With UI’s eye for growth and the industry’s forced evolution, Clay said she’s excited to both impart her experiential wisdom on up-and-coming thespians while also learning with them nuances of the shifting arts and entertainment landscape.
“I've got technique up the wazoo, I know the theoretical part,” Clay said. “But what I wish there had always been … is the business of the business. This is called ‘show business’ for a reason. It’s not called ‘show fun.’”
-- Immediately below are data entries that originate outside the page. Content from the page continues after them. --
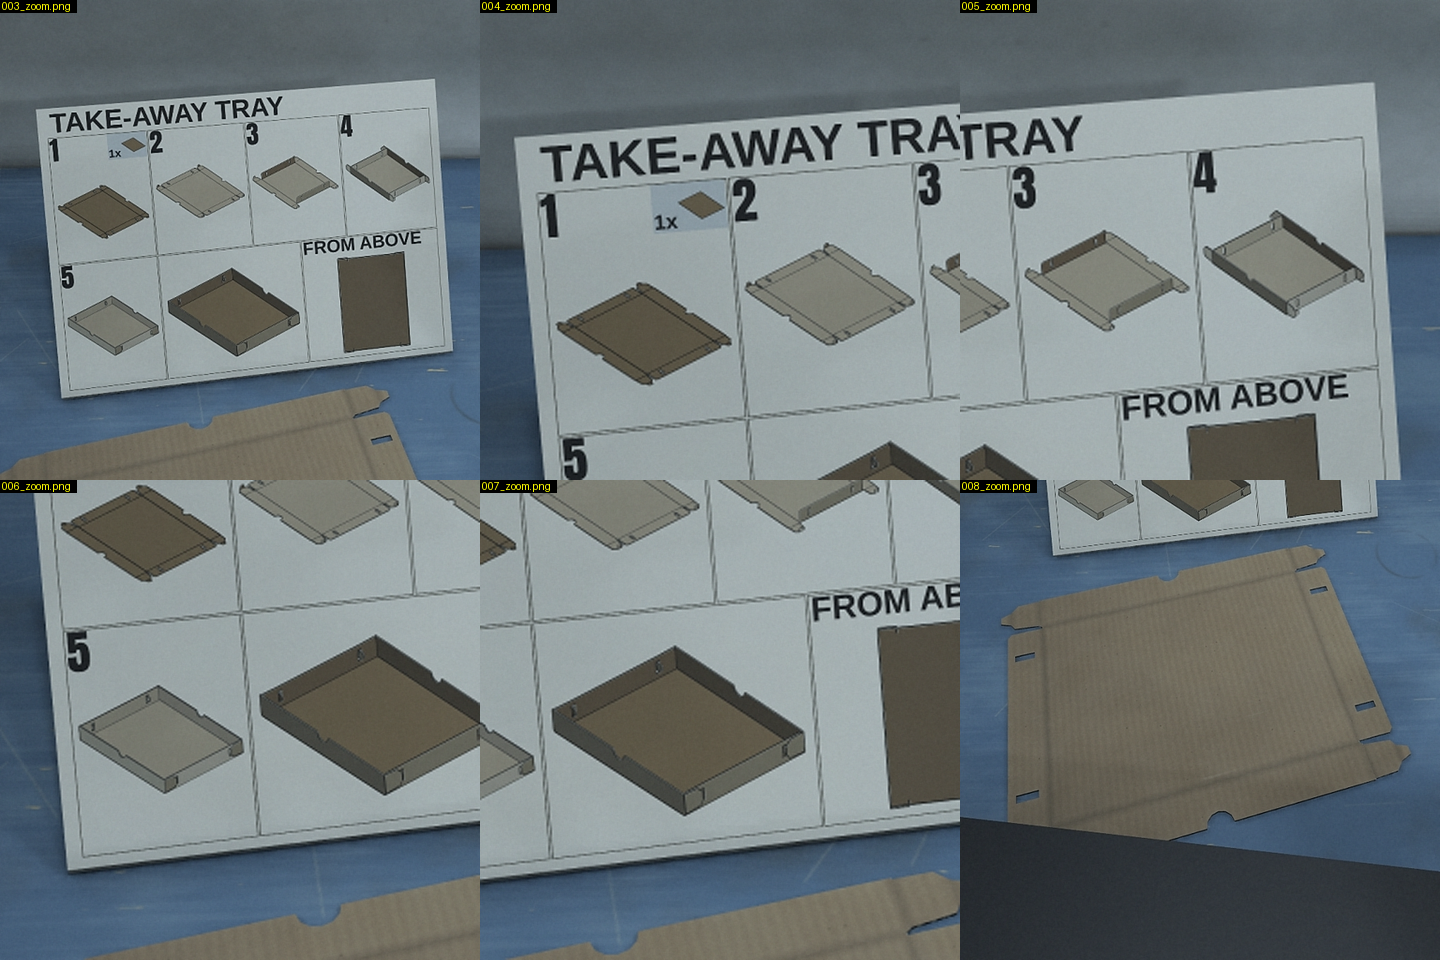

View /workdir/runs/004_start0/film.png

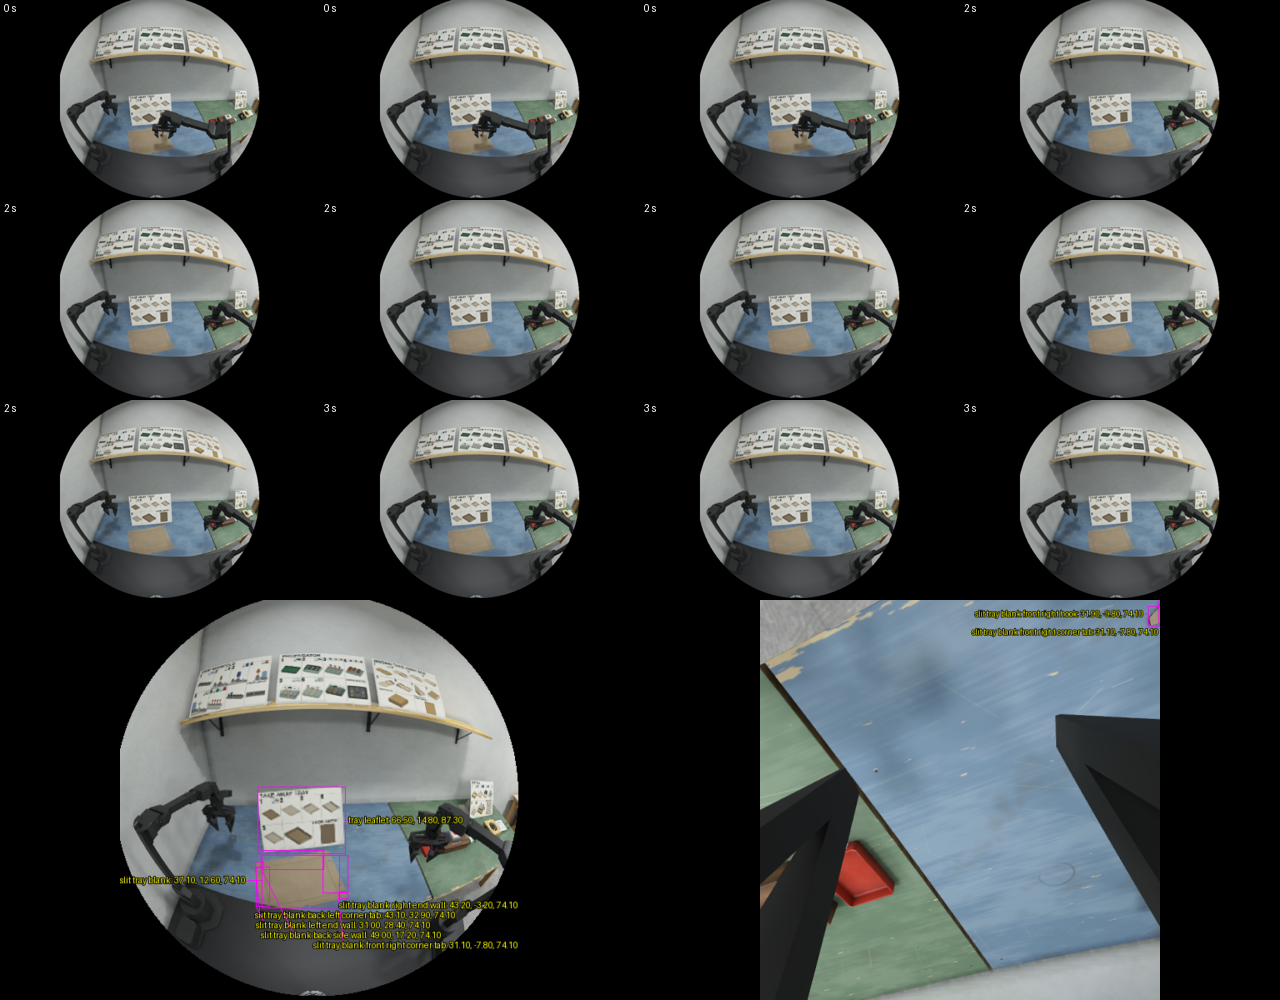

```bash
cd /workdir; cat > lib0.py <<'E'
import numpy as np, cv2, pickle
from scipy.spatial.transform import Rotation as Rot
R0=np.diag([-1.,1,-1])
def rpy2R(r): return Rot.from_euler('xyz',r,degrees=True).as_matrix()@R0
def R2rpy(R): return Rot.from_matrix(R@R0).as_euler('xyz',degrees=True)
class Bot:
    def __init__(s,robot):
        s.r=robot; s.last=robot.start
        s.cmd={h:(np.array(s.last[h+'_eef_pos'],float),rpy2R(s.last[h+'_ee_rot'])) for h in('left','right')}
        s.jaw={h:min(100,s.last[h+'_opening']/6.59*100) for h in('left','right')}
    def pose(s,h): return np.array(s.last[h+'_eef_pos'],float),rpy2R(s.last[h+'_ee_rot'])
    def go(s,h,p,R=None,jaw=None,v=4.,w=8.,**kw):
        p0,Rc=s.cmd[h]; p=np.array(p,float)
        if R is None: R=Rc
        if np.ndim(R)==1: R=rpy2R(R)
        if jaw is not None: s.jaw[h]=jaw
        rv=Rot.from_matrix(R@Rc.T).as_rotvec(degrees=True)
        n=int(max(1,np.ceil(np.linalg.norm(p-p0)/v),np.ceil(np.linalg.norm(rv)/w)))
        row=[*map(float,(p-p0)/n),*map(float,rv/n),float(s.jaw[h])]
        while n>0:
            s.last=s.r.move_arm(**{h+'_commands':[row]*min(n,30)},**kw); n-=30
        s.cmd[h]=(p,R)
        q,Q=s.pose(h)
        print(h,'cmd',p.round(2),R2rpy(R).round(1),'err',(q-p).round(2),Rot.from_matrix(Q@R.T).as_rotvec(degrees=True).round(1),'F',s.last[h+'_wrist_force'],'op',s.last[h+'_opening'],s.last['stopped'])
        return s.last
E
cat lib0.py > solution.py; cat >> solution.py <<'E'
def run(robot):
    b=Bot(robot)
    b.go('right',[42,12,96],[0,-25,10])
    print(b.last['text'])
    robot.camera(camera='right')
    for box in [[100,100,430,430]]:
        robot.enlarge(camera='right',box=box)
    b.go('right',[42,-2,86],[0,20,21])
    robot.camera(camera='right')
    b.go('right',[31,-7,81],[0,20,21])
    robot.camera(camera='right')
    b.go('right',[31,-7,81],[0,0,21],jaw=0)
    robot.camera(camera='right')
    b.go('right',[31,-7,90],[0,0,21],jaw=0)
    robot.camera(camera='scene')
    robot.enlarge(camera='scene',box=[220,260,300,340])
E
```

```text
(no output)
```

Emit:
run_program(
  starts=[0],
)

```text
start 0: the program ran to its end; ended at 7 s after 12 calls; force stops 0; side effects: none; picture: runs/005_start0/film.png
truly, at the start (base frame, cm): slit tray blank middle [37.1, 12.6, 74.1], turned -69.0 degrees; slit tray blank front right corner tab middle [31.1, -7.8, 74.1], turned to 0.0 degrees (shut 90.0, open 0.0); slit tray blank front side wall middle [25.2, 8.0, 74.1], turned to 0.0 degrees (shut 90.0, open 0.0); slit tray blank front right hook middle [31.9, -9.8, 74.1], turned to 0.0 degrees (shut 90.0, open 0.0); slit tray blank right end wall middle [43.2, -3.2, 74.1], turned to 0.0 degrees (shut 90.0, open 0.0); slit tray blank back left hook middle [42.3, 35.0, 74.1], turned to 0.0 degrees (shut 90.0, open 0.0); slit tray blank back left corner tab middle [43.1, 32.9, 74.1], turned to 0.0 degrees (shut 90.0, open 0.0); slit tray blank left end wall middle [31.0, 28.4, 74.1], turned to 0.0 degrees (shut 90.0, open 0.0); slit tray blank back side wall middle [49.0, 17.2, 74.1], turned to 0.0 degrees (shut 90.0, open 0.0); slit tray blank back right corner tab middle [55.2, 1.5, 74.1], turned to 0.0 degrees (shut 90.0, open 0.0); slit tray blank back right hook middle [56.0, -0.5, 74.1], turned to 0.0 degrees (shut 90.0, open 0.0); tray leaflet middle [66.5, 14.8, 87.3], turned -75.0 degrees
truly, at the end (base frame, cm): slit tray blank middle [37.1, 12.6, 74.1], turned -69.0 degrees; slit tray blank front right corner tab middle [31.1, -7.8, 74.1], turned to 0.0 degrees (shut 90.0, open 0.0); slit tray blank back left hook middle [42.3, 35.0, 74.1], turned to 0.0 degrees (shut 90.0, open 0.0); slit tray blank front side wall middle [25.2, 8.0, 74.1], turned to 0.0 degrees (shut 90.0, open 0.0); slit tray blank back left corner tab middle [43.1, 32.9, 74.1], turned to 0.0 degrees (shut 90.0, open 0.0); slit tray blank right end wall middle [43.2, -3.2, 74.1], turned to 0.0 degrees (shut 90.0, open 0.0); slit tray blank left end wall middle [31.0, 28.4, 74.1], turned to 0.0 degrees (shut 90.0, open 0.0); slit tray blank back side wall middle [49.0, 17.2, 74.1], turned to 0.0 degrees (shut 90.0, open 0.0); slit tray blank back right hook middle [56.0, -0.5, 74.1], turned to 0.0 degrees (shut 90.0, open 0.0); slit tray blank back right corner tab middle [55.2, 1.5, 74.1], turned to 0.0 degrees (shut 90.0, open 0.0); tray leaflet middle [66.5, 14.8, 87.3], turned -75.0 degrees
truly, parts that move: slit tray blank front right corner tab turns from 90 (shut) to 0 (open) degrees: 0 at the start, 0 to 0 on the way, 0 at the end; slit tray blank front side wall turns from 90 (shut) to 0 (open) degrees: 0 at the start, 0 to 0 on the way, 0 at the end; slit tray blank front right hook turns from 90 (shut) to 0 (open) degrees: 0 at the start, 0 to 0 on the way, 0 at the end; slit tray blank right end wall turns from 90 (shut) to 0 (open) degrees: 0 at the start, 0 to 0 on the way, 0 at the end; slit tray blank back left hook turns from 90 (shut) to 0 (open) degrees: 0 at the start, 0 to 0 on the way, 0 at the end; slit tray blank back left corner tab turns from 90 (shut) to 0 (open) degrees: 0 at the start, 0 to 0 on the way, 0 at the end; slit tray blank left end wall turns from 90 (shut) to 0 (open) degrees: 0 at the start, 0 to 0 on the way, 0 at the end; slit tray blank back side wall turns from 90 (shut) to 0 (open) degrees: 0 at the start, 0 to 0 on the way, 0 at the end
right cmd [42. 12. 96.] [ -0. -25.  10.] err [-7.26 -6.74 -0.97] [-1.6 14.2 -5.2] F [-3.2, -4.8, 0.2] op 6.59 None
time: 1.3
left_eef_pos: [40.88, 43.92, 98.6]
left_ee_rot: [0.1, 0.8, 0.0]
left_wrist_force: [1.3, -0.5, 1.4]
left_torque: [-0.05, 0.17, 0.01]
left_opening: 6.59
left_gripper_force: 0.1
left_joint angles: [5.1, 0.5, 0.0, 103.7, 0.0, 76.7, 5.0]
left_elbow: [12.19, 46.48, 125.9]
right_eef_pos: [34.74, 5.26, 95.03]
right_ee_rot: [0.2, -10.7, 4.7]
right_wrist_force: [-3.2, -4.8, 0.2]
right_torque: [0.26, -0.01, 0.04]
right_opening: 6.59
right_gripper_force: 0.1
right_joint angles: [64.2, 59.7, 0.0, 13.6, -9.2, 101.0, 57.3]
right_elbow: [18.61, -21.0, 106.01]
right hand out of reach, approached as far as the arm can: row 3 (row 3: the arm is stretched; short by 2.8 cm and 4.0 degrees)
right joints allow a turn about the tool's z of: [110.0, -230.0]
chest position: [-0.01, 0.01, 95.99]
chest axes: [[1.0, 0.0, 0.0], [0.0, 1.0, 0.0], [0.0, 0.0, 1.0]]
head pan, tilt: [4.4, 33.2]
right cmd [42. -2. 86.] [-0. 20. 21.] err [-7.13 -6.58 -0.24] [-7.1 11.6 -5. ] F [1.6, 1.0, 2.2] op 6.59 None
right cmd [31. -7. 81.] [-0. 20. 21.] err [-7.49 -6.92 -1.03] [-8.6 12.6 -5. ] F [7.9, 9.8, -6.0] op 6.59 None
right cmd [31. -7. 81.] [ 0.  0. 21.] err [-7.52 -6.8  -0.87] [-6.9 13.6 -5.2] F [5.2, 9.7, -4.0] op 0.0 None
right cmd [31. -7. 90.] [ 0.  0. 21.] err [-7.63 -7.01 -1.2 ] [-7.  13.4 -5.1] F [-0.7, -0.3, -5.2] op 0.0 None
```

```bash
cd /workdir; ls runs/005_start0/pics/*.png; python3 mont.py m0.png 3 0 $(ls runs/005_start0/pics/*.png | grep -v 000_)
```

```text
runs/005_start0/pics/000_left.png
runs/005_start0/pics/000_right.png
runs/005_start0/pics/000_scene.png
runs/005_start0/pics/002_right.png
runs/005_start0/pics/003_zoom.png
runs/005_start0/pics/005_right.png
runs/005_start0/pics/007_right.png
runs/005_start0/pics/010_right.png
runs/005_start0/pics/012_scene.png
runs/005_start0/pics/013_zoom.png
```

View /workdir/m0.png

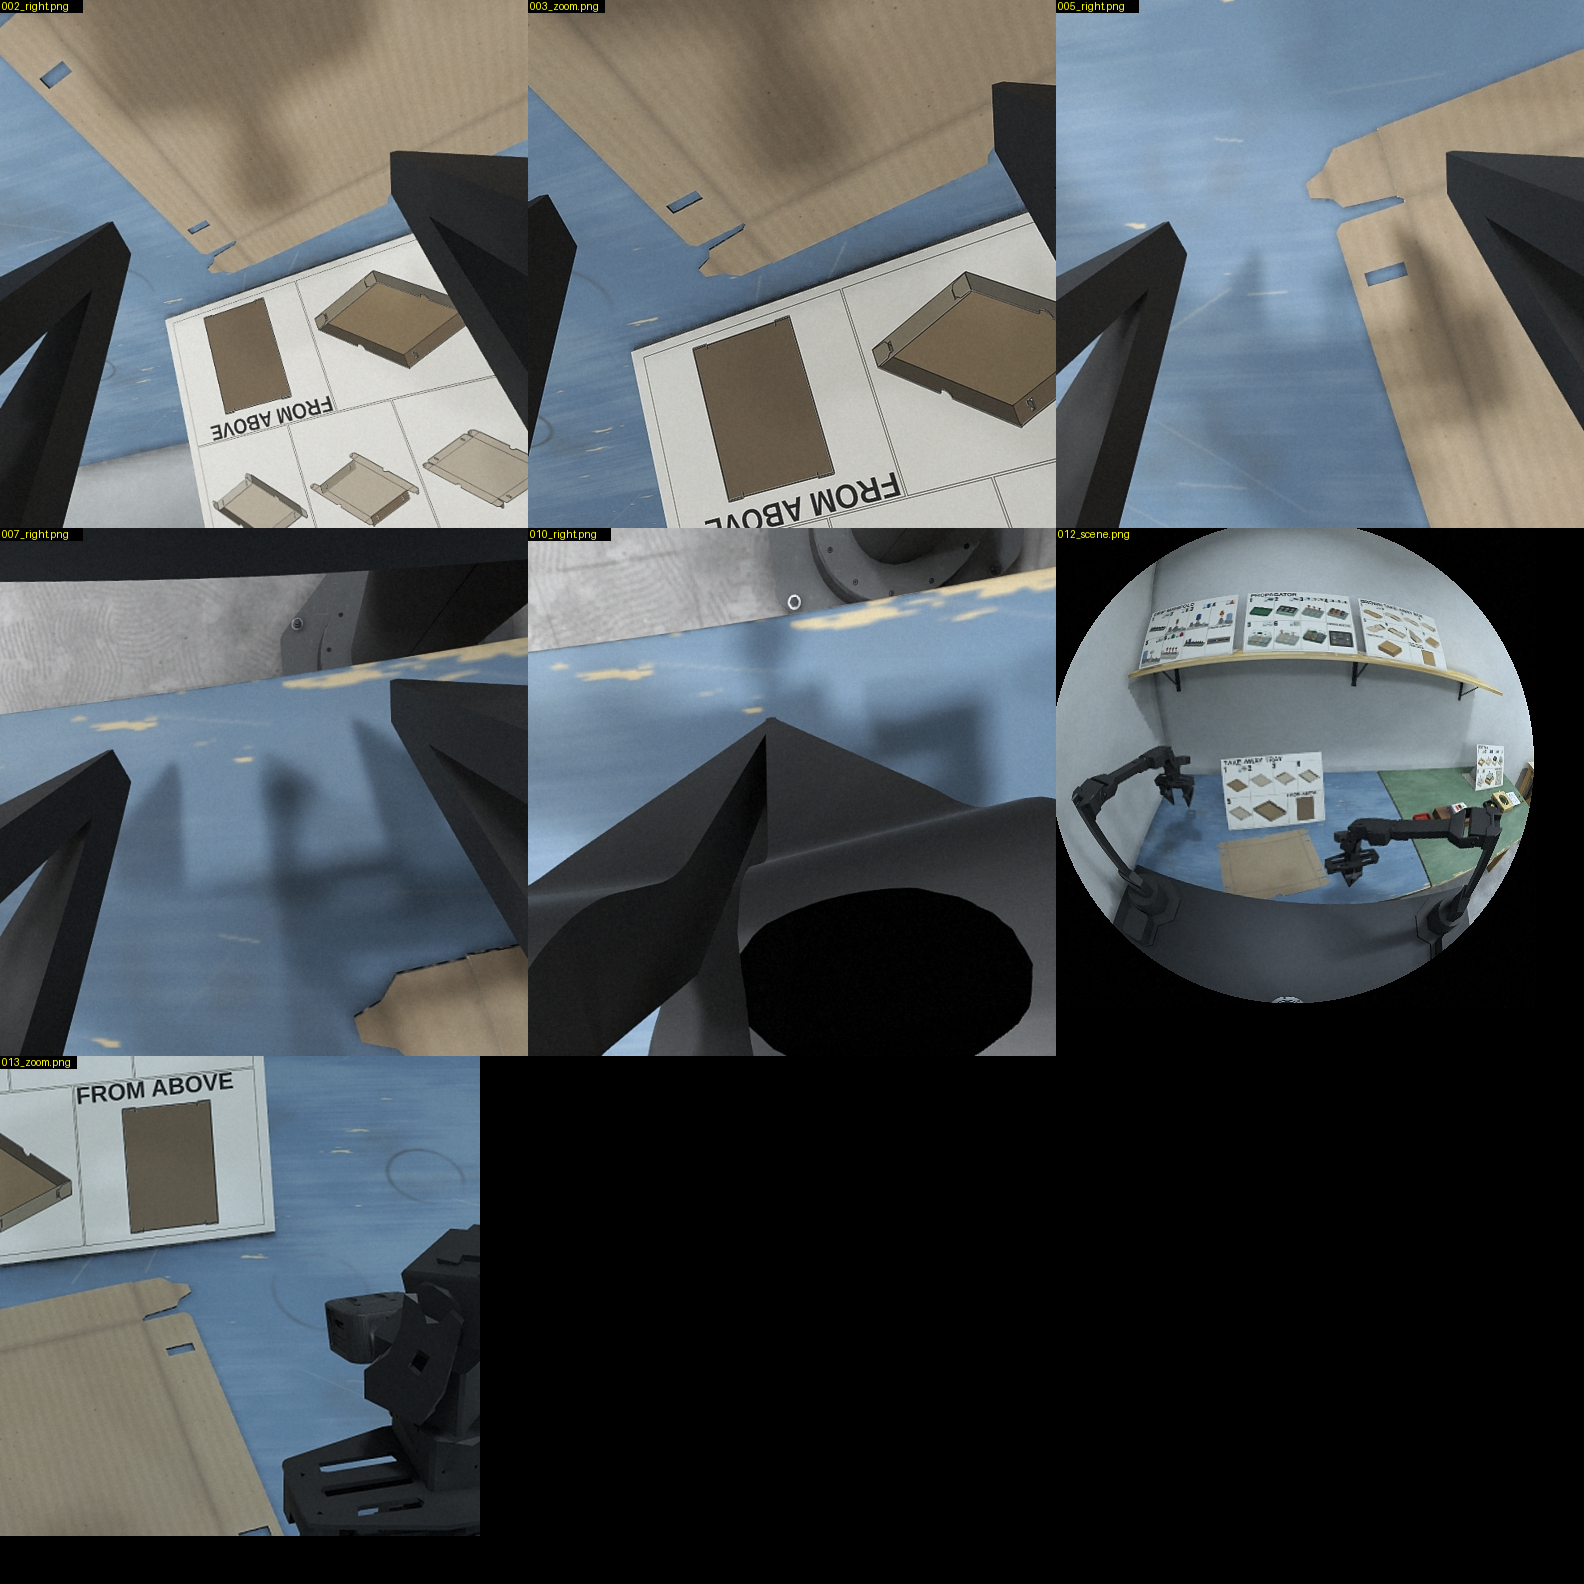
Clay plans to help students understand agents, marketing, and unionizing, among other things. But she acknowledged some of what her experience has taught her involves humility.
“So much of my teaching positions the power of inquiry and interrogation at its center,” she said. “I don't claim to know all of the answers. Actually, I don't claim to know any of them. What I do bring is the spirit of the teacher as a co-learner. I am on the same journey that my students are, only my testimony is informed by wisdom and experience.”